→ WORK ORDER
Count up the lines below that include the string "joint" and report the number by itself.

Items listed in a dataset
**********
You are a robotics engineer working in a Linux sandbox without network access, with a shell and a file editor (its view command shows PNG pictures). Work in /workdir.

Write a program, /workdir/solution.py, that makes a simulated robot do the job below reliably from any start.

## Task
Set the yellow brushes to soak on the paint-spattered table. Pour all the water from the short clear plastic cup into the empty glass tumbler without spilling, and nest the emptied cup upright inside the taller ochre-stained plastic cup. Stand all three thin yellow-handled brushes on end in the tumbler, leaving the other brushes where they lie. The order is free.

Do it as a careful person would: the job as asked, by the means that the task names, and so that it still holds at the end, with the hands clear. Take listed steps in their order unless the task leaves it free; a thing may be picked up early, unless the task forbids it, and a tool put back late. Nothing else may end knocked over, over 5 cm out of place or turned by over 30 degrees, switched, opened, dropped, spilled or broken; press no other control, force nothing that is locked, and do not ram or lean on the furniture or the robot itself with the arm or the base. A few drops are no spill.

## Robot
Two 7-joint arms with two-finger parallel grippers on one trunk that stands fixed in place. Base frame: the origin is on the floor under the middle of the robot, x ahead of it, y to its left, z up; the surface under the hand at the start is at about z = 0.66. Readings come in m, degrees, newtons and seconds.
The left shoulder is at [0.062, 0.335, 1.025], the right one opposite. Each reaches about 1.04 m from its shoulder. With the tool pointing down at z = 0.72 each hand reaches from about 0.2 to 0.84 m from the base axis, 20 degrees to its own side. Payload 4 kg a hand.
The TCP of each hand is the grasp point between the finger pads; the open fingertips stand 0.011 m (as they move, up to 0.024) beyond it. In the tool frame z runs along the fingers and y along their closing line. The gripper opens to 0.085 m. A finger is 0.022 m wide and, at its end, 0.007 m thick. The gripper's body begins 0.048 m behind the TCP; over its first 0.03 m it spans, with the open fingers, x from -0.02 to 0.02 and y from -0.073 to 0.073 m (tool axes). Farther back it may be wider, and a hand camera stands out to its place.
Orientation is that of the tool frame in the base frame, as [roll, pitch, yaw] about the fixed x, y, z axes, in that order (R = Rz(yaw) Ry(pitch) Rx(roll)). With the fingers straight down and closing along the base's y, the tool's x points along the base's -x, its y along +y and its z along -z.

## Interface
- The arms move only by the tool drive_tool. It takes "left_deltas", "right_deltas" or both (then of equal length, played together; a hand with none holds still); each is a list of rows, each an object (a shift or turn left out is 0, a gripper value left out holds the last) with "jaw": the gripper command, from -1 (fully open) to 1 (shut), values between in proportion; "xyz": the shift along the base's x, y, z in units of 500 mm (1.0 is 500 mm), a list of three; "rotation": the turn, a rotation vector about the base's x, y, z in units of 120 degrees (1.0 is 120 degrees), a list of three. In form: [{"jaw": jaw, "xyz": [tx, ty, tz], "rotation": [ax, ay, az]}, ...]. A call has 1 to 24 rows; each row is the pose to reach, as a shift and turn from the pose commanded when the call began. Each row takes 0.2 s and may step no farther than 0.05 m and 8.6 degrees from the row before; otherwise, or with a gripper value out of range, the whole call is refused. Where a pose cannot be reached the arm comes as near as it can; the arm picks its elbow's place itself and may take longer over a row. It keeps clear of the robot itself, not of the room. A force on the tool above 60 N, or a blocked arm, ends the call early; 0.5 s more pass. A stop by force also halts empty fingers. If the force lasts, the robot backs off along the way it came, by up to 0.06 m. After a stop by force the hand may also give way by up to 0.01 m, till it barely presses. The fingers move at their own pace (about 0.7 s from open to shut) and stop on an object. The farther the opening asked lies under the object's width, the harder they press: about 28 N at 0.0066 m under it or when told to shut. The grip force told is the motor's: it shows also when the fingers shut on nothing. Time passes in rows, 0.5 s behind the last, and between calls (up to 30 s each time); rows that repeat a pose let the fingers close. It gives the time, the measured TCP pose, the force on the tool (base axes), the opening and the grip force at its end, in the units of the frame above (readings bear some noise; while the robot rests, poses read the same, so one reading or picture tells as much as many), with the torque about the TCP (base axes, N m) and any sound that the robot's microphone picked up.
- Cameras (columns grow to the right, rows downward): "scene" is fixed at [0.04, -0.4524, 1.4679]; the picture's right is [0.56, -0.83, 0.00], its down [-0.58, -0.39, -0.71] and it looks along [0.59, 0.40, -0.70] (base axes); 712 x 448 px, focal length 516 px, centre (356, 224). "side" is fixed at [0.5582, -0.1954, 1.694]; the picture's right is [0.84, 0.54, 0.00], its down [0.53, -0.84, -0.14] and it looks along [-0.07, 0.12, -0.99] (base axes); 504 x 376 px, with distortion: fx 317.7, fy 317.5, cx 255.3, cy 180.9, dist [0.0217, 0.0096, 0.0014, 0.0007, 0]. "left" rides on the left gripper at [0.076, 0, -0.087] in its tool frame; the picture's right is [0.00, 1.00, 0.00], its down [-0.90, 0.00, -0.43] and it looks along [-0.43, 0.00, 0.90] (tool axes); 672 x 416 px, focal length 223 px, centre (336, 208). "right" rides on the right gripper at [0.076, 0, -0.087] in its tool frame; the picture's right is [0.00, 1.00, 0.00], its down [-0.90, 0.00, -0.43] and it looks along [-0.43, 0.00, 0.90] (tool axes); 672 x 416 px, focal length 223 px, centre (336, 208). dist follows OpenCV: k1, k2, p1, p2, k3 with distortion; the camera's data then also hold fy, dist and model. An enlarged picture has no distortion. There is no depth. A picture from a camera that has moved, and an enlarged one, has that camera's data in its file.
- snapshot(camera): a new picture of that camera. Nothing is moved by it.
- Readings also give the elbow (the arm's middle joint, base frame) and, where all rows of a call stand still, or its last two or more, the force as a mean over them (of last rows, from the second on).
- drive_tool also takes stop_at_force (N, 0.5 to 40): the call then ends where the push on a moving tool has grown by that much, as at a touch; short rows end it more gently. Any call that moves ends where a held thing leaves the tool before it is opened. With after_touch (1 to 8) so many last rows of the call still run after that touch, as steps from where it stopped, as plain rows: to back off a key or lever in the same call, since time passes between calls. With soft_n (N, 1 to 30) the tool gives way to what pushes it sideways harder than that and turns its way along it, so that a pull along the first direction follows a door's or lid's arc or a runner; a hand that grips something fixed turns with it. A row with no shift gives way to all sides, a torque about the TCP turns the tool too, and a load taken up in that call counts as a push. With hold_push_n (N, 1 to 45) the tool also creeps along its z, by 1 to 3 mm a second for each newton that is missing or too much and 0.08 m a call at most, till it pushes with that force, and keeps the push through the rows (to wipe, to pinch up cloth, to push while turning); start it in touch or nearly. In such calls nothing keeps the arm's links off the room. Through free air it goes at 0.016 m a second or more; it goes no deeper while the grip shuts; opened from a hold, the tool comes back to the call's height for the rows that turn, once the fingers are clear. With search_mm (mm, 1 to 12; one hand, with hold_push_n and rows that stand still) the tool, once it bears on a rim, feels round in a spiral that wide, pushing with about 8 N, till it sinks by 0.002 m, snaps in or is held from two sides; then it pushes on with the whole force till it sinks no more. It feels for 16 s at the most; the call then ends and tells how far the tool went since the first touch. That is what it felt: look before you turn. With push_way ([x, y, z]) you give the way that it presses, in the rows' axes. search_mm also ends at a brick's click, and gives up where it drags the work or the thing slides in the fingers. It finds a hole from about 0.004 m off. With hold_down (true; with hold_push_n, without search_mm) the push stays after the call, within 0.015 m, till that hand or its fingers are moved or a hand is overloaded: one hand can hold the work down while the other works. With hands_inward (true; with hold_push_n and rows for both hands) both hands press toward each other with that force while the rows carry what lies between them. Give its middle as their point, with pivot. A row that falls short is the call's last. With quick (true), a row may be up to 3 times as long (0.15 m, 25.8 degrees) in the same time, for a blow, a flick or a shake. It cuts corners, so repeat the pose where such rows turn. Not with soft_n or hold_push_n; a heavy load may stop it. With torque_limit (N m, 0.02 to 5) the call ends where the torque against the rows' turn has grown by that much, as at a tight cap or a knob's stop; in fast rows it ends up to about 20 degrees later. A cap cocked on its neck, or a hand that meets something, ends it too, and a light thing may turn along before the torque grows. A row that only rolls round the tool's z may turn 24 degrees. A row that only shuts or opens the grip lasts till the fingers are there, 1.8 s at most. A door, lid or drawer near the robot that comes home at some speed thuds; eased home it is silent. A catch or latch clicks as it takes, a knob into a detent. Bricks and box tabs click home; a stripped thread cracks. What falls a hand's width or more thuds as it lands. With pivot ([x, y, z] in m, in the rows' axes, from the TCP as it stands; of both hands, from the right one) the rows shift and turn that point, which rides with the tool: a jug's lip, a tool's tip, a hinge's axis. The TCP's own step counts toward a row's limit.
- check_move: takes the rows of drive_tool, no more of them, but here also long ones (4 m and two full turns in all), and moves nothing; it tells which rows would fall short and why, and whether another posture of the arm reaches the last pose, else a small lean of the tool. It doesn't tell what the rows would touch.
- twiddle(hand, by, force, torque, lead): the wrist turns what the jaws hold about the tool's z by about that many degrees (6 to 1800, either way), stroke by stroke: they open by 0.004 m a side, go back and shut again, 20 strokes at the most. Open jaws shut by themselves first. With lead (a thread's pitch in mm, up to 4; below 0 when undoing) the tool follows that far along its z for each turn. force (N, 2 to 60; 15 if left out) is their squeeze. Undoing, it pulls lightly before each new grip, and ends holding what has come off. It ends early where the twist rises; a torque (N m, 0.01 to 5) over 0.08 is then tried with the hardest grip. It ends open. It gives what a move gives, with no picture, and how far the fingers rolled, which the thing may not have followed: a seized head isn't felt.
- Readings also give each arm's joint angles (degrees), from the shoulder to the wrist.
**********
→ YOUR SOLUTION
3